Frederick Daniel Hardy (13 February 1827 – 1 April 1911) was an English genre painter and member of the Cranbrook Colony.

Hardy was born in Windsor in Berkshire, one of six children of George Hardy (b. Ca. 1796), a musician to George IV, Queen Adelaide and Queen Victoria in the Royal household at Windsor. Frederick enrolled at the Academy of Music, Hanover Square, at the age of seventeen. He studied for three years, but finally abandoned music for art, following his eldest brother George Hardy (1822–1909), an established painter.

Hardy remained in Windsor until his marriage on 11 March 1852 to Rebecca Sophia Dorrofield (c.1828–1906). After living for some years at Snell's Wood, near Amersham, Buckinghamshire, they settled at 2 Waterloo Place, Cranbrook, Kent in 1854, where they stayed until 1875, moving first to Kensington, London, then returning to Cranbrook about 1893. The marriage produced five sons and a daughter.

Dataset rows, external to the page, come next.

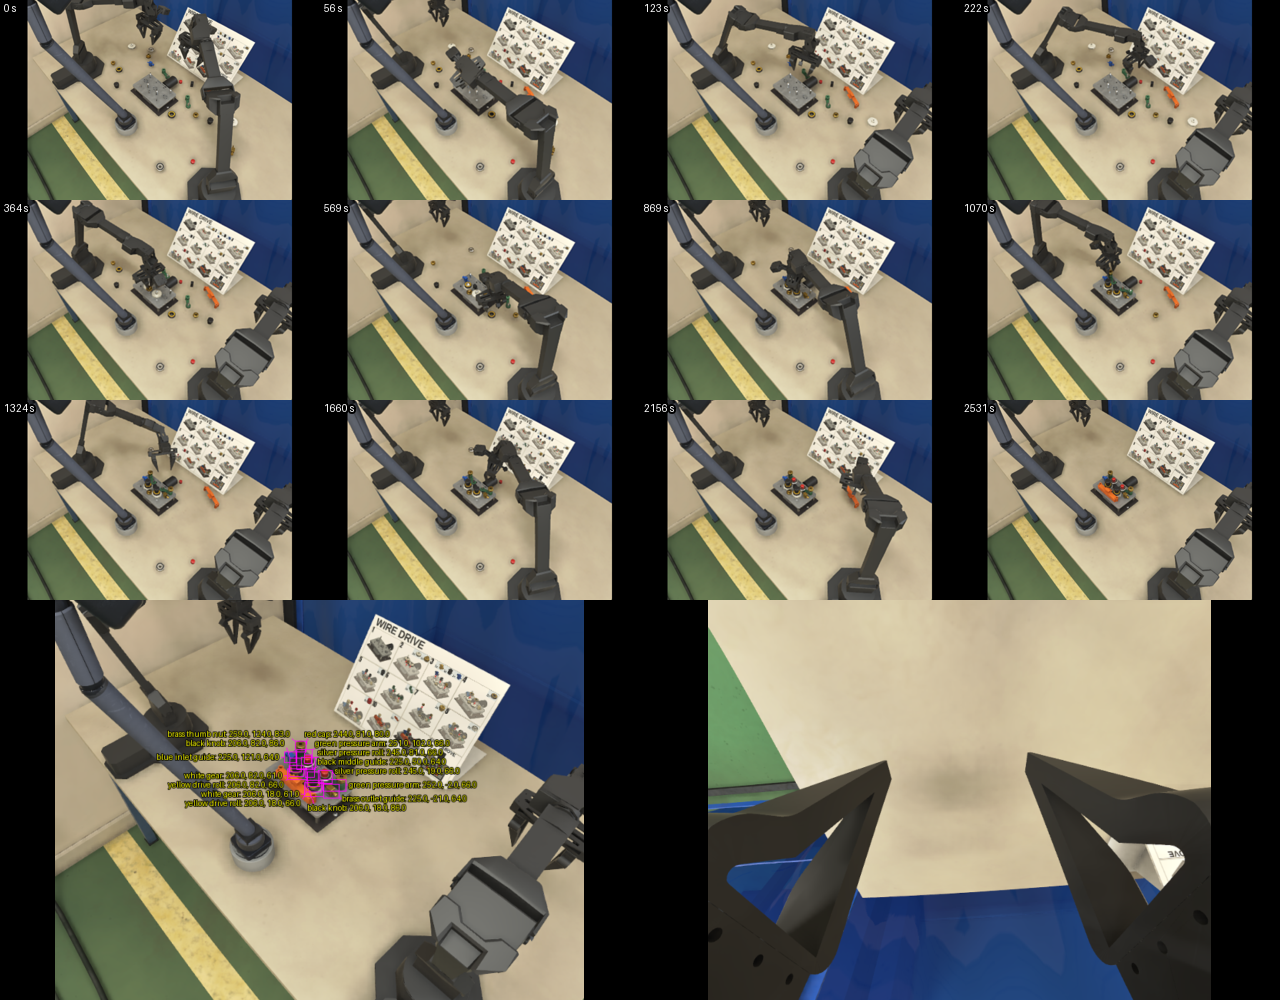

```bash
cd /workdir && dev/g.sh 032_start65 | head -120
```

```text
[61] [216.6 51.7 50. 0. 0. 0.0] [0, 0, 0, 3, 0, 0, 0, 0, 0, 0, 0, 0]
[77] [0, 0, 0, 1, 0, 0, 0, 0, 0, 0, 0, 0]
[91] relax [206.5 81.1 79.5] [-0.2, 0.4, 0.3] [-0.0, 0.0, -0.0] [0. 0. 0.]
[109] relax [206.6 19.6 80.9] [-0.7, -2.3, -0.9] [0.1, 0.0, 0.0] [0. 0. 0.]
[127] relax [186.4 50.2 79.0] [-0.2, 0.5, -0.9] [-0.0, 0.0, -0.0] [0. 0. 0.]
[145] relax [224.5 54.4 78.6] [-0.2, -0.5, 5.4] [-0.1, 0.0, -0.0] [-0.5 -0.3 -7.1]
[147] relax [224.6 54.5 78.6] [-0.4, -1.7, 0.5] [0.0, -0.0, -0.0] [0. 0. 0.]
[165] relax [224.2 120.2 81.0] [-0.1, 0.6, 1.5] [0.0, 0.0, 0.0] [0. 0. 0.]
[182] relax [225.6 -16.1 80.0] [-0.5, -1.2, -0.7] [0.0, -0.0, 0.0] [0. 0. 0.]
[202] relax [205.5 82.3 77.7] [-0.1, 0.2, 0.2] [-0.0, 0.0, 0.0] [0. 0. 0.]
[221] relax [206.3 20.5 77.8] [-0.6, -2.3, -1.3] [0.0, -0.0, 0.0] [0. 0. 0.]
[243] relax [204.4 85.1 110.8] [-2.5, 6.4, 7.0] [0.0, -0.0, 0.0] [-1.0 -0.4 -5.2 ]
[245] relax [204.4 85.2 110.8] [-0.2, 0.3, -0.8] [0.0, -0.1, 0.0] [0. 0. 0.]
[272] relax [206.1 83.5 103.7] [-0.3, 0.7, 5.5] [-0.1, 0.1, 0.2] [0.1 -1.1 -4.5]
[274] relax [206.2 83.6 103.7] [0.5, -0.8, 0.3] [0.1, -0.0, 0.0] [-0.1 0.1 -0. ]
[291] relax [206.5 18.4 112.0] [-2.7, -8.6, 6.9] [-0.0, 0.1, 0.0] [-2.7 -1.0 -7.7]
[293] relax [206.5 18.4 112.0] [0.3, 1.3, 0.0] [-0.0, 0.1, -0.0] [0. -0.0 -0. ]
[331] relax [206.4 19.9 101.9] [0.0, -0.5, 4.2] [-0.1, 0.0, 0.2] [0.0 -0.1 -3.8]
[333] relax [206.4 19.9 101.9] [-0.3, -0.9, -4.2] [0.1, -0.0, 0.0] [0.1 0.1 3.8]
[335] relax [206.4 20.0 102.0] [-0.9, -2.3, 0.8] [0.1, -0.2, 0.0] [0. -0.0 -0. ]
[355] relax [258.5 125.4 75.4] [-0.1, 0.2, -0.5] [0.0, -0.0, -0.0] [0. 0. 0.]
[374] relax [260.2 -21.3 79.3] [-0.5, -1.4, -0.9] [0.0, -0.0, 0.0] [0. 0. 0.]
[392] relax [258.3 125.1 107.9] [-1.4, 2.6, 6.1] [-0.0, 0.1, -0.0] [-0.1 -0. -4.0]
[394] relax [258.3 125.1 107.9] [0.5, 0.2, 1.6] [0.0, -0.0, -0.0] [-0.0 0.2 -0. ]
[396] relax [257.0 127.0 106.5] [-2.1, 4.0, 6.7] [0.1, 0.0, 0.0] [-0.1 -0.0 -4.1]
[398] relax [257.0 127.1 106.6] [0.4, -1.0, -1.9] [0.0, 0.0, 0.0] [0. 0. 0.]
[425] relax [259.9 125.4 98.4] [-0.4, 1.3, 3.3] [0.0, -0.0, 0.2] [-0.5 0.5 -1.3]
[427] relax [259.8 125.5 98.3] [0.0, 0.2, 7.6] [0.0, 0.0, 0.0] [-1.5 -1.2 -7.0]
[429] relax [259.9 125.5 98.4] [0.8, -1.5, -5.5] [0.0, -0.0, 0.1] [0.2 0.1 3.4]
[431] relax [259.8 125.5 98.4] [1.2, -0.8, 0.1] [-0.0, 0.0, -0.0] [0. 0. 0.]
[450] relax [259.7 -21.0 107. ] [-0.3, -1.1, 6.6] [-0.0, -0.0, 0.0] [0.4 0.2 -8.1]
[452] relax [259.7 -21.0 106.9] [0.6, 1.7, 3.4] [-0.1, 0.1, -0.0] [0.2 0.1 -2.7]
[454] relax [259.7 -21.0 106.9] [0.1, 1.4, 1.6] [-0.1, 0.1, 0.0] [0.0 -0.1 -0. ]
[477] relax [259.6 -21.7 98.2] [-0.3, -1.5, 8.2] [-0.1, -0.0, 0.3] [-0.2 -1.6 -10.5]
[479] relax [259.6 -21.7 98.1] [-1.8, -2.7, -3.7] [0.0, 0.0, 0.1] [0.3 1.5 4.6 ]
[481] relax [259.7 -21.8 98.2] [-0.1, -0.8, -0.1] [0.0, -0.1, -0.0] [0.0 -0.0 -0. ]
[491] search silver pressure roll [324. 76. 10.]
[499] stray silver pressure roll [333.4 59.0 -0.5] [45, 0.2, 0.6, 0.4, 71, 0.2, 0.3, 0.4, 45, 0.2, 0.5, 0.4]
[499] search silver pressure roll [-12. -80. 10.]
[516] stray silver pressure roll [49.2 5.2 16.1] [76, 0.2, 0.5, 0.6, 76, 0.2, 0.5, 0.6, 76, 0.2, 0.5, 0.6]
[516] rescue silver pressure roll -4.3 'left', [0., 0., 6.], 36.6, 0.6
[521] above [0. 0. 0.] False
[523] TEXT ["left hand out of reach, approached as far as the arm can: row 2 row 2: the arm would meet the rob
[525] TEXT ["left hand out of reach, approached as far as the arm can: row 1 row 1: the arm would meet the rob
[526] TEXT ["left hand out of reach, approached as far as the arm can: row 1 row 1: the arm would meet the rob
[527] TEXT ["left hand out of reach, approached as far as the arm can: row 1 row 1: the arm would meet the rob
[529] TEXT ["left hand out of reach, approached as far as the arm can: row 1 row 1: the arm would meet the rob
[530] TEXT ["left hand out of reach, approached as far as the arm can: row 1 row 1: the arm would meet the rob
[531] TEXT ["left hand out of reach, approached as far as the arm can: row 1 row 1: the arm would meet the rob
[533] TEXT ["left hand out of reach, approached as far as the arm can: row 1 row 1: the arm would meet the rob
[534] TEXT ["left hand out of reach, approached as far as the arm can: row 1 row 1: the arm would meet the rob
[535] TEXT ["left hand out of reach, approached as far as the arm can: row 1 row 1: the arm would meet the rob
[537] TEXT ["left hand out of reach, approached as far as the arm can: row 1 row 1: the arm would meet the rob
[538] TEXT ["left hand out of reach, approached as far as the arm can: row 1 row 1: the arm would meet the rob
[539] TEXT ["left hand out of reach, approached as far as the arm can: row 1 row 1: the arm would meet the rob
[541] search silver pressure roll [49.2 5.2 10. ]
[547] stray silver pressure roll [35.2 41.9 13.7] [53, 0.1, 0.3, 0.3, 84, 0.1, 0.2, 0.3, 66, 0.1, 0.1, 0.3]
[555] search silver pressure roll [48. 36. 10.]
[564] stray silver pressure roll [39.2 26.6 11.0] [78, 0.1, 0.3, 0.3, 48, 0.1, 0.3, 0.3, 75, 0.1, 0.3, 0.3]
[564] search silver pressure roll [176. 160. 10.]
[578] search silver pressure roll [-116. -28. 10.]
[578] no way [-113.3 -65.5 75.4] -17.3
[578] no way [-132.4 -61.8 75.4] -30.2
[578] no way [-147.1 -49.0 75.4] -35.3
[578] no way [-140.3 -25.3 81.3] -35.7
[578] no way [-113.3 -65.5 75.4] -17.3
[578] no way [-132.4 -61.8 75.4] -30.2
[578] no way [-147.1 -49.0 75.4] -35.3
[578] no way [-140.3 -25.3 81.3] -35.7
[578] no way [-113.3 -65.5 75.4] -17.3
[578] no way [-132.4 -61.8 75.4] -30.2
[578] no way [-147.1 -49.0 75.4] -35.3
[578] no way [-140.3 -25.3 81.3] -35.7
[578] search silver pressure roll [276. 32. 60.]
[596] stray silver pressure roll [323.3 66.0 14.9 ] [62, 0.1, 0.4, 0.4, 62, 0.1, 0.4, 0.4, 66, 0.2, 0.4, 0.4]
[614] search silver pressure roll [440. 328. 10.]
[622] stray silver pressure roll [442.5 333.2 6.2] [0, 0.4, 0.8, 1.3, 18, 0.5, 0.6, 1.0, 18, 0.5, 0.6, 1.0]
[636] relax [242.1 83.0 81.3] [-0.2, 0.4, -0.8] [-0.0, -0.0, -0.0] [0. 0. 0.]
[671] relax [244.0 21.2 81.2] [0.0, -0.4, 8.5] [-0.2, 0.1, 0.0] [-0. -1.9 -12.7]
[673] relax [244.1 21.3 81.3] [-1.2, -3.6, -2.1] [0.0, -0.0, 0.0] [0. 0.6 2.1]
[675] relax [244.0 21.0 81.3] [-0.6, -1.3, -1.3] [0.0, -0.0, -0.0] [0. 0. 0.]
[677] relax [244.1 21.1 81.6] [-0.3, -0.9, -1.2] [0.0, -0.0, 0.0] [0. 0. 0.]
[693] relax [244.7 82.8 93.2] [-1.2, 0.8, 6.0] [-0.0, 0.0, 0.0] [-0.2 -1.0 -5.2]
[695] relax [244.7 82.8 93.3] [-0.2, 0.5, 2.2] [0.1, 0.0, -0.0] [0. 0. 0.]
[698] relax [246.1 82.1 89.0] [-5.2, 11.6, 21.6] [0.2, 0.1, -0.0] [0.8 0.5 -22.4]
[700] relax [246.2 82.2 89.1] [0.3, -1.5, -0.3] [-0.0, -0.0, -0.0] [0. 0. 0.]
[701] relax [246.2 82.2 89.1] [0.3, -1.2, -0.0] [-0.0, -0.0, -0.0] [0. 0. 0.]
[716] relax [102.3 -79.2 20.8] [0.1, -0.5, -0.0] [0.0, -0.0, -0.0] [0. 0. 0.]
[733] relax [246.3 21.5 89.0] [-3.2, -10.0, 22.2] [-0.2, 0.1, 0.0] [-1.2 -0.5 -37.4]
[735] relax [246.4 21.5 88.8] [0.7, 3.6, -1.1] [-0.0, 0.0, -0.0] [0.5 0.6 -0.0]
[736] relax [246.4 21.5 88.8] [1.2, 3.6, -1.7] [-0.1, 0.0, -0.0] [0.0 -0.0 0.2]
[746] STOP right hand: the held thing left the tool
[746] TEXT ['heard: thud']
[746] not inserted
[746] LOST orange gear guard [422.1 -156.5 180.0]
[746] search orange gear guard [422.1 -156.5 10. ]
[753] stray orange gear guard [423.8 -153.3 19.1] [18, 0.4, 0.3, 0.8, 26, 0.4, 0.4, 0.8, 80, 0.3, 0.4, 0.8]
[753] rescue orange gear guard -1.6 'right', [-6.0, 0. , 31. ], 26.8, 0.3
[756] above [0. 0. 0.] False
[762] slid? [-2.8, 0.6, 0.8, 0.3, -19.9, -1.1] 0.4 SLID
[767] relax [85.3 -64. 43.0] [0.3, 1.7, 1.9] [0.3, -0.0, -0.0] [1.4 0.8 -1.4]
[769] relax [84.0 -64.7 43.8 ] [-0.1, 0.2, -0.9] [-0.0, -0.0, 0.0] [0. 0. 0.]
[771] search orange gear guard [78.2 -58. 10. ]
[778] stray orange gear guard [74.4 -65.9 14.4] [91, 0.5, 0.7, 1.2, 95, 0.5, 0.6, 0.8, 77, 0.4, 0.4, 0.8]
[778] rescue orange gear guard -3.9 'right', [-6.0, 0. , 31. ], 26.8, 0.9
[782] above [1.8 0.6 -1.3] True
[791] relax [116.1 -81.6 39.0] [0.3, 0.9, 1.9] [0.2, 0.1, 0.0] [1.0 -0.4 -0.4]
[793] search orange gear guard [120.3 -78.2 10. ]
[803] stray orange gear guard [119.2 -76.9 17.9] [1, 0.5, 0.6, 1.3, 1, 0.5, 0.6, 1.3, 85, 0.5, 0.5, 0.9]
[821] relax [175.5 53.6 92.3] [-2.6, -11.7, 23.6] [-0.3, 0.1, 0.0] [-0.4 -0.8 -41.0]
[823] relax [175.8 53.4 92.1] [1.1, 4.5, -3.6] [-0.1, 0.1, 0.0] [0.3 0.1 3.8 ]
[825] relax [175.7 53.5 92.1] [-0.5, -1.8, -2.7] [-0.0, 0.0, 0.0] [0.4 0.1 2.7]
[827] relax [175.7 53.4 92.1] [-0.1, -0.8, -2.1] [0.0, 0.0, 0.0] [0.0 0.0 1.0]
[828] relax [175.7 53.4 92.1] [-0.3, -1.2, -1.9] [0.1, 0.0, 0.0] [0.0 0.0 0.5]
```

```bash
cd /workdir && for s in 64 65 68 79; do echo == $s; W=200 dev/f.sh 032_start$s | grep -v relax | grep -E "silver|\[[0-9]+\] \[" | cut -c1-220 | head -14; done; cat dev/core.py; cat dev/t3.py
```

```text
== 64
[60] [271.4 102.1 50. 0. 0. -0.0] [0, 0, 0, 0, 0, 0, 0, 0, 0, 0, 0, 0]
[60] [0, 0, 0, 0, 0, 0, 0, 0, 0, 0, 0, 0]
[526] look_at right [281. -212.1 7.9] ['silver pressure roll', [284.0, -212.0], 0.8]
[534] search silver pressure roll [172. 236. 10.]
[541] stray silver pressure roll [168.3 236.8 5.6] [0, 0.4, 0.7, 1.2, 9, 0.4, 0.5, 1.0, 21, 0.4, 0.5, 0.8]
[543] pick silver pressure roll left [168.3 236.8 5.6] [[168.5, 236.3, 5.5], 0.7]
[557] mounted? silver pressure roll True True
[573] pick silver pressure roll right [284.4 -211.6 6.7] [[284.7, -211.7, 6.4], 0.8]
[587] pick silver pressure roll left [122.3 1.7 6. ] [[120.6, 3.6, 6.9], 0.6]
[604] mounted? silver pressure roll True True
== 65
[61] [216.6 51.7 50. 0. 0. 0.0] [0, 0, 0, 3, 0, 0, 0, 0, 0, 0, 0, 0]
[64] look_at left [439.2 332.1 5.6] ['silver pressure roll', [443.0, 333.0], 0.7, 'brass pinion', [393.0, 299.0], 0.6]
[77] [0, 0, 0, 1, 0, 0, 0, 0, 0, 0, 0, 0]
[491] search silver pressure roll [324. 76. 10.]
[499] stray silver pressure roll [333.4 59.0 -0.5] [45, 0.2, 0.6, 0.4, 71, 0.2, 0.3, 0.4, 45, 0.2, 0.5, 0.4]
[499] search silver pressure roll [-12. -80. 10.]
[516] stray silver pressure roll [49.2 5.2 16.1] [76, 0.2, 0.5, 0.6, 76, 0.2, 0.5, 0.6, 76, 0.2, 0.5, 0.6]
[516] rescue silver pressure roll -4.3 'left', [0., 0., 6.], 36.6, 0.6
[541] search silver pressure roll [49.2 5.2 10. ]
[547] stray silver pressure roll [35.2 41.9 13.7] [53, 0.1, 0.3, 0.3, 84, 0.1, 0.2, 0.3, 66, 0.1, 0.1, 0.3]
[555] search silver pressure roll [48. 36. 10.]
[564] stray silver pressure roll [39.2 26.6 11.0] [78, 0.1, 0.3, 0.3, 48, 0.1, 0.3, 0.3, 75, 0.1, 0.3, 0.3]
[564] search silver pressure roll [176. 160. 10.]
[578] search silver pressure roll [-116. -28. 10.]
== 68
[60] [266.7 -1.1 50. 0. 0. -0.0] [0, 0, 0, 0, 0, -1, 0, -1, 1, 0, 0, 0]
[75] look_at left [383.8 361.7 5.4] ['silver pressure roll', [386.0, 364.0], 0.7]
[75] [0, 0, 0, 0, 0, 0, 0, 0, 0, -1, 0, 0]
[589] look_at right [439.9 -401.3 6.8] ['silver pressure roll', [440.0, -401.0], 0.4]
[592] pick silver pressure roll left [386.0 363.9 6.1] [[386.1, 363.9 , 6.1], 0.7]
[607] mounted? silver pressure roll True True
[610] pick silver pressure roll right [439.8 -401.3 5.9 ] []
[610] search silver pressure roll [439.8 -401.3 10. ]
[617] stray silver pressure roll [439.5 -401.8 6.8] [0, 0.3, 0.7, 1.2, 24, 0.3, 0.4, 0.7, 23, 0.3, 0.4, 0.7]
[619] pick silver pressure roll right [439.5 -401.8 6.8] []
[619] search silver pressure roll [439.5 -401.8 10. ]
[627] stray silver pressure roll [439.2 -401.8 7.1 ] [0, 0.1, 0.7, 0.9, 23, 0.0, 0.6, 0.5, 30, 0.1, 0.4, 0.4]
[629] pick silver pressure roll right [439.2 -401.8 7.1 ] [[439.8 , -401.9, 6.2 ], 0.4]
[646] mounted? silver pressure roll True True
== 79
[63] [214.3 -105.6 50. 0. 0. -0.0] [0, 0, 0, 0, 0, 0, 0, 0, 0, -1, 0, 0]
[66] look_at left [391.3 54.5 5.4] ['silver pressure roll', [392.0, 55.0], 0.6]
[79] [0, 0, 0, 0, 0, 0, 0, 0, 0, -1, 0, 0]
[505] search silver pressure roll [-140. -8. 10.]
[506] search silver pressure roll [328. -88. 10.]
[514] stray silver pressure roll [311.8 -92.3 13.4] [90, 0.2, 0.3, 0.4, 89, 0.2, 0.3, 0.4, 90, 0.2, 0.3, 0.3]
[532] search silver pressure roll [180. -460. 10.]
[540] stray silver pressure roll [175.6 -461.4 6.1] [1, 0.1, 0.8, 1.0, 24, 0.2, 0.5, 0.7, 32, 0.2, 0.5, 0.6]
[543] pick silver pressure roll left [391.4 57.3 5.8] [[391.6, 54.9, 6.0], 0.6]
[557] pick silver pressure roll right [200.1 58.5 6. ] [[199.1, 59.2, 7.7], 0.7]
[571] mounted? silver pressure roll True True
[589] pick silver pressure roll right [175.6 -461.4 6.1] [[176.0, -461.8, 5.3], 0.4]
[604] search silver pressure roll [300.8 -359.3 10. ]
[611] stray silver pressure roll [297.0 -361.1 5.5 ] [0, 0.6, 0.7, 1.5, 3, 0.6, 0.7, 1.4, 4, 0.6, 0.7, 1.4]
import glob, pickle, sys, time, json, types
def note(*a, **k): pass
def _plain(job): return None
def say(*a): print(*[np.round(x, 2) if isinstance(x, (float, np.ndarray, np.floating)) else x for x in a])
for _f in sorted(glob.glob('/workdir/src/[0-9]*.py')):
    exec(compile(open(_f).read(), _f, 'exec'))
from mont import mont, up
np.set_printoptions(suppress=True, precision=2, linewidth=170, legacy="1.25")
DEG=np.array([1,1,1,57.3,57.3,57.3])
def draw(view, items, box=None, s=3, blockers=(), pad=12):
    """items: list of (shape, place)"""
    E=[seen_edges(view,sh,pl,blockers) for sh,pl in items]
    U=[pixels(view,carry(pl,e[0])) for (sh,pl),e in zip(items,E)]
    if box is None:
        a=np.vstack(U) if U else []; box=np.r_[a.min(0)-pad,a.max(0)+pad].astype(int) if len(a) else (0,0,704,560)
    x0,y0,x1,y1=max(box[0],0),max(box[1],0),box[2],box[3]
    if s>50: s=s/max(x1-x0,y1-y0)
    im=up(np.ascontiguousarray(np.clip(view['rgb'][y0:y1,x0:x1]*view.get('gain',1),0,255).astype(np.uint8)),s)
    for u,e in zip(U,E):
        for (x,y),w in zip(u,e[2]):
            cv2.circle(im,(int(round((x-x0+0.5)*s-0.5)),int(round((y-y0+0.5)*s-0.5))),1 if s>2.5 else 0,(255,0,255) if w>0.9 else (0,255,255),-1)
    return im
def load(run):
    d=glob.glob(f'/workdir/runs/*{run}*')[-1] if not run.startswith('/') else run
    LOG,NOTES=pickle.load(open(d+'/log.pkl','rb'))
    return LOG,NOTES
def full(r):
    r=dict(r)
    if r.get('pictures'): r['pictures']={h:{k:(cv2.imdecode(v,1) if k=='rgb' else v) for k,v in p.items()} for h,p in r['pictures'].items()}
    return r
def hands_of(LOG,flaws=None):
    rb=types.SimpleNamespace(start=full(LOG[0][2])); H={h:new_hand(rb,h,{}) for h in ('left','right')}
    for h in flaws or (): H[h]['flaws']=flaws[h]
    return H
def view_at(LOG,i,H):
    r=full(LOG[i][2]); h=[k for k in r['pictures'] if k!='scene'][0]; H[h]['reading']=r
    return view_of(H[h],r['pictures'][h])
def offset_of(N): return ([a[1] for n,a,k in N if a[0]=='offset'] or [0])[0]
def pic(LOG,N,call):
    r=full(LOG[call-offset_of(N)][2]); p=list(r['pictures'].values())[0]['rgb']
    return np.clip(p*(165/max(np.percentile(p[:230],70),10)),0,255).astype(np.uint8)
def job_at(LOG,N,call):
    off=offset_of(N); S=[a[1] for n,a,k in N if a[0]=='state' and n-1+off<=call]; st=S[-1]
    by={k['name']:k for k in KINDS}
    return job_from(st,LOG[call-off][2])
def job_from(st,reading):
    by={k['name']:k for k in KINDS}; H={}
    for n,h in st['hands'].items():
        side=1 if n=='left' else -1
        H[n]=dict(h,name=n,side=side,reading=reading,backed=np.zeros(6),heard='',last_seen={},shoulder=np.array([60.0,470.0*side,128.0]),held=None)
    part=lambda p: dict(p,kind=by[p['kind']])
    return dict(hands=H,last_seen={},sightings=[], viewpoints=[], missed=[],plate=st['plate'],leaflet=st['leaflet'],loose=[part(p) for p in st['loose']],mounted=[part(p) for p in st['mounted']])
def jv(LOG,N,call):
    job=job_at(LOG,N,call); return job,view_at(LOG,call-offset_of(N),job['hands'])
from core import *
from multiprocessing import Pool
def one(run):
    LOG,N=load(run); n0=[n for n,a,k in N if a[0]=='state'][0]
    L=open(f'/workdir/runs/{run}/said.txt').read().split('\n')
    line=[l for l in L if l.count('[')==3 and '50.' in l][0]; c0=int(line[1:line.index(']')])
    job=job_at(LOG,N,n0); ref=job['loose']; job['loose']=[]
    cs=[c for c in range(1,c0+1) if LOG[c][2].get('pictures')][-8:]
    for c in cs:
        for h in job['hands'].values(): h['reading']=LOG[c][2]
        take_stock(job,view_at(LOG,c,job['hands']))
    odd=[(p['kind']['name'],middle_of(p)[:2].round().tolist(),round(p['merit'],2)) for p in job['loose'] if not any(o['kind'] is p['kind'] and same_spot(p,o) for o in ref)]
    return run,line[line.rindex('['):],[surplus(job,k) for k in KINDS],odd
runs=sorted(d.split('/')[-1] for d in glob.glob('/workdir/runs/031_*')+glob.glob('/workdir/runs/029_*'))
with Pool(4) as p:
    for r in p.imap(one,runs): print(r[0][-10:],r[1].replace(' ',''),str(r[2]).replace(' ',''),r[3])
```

Like Webster, his mentor who joined him at Cranbrook in 1857 (and was related to Frederick's mother) Hardy specialised in light-hearted scenes depicting children in detailed Victorian rooms, and also painted portraits. He exhibited ninety-three pictures at the Royal Academy from 1851 to 1898 and five at the British Institution between 1851 and 1856.

Hardy died in Cranbrook in April 1911 and was buried beside his wife in St Dunstan's churchyard. He left his estate to daughter Amelia Gertrude Hardy (1865–1952), also an artist who lived and painted in Cranbrook into the 1930s.

Hardy's works - such as "A Quartette Party" and "Reading the Will" - commanded high prices during his lifetime. Other paintings include: "Still life" (1852), "Expectation" (1854" "A Christmas Party" (1857), "The Foreign Guest" (1859), "Children playing at doctors" (1863), "Coal Heavers" (1865), "Baby's birthday" (1867), "The Late arrival" (1873), "Fatherless" (1876), "A misdeal" (1877), "A music party" (1879), "Tragedy" (1880) and "The pet lamb" (1888)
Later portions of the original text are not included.